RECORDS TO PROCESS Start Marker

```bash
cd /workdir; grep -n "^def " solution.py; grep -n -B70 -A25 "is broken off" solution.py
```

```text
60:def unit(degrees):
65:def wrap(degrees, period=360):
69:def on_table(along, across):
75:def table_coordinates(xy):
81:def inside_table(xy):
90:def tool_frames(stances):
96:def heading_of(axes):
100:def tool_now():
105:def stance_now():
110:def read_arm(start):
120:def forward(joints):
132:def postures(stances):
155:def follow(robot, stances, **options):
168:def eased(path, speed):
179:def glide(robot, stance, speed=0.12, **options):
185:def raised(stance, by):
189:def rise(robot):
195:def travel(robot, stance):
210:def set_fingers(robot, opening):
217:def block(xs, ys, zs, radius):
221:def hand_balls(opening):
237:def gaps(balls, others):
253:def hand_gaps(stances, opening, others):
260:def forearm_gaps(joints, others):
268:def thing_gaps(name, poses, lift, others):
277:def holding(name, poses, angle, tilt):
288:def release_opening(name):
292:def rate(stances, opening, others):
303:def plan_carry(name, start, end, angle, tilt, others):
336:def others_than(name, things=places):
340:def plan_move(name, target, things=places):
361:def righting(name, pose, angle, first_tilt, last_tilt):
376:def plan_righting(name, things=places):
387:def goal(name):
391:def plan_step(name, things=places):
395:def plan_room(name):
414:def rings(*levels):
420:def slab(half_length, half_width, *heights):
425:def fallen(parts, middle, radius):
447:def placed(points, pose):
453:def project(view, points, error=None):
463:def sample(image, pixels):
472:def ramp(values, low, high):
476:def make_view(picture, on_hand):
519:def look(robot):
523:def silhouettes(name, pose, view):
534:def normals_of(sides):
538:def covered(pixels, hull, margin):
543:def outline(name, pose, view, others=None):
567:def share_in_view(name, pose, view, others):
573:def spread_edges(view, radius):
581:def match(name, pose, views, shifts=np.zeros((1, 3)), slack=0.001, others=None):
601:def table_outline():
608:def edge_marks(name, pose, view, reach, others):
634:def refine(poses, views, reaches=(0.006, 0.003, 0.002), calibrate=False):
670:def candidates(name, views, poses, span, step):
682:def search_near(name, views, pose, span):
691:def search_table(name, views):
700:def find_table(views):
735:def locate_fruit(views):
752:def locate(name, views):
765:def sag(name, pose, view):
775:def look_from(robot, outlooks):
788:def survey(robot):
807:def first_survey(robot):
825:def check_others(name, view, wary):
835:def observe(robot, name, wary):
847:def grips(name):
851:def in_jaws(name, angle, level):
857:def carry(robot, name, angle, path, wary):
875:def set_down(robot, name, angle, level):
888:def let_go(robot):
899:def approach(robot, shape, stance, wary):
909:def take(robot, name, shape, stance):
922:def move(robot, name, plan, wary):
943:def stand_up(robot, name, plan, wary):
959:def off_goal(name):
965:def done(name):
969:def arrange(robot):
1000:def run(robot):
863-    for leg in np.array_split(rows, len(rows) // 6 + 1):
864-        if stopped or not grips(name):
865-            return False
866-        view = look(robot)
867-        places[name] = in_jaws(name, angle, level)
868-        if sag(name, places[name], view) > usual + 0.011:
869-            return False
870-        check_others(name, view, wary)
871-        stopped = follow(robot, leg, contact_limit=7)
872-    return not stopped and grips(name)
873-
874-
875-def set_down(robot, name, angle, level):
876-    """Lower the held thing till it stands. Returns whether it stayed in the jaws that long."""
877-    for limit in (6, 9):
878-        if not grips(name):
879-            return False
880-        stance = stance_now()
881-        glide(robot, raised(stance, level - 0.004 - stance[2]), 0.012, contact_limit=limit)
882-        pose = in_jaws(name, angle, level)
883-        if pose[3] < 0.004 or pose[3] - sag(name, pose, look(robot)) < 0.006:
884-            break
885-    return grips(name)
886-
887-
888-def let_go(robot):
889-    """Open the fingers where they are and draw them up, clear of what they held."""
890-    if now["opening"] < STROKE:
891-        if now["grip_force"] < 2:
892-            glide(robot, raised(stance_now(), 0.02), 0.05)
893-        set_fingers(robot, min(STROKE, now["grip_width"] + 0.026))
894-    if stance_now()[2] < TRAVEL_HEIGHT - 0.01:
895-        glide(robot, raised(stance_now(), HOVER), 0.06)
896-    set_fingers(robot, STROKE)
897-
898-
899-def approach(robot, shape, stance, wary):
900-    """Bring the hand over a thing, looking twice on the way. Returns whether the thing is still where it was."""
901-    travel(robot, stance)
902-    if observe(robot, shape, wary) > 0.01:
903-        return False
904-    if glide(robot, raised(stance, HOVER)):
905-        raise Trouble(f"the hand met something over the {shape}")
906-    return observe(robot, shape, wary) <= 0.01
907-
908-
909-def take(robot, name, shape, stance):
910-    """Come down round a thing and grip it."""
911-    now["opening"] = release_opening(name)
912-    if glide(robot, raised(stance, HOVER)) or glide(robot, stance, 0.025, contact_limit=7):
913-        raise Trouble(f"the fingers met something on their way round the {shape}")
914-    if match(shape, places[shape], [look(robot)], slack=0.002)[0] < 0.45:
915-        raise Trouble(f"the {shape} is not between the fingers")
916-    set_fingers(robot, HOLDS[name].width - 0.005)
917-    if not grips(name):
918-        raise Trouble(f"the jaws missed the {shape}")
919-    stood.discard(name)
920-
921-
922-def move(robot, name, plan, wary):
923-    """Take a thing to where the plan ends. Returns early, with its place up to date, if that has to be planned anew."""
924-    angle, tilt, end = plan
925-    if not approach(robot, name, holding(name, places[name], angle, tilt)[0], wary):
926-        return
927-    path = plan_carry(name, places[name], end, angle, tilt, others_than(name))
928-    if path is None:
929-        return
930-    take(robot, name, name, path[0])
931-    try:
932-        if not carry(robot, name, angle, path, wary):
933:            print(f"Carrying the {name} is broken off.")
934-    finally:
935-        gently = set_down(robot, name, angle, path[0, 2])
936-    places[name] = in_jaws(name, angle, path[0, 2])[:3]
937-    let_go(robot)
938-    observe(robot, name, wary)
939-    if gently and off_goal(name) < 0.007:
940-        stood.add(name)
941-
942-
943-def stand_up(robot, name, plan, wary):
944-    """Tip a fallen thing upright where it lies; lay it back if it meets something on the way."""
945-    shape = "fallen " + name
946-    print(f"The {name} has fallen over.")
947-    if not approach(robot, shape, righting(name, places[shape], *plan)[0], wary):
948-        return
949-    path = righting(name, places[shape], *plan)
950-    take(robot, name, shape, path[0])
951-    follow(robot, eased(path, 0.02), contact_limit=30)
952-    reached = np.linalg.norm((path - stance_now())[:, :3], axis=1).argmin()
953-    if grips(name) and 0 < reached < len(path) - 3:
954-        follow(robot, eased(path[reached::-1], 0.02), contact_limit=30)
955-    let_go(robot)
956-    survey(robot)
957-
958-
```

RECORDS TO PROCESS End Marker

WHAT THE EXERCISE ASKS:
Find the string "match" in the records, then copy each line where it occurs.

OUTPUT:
581:def match(name, pose, views, shifts=np.zeros((1, 3)), slack=0.001, others=None):
914-    if match(shape, places[shape], [look(robot)], slack=0.002)[0] < 0.45:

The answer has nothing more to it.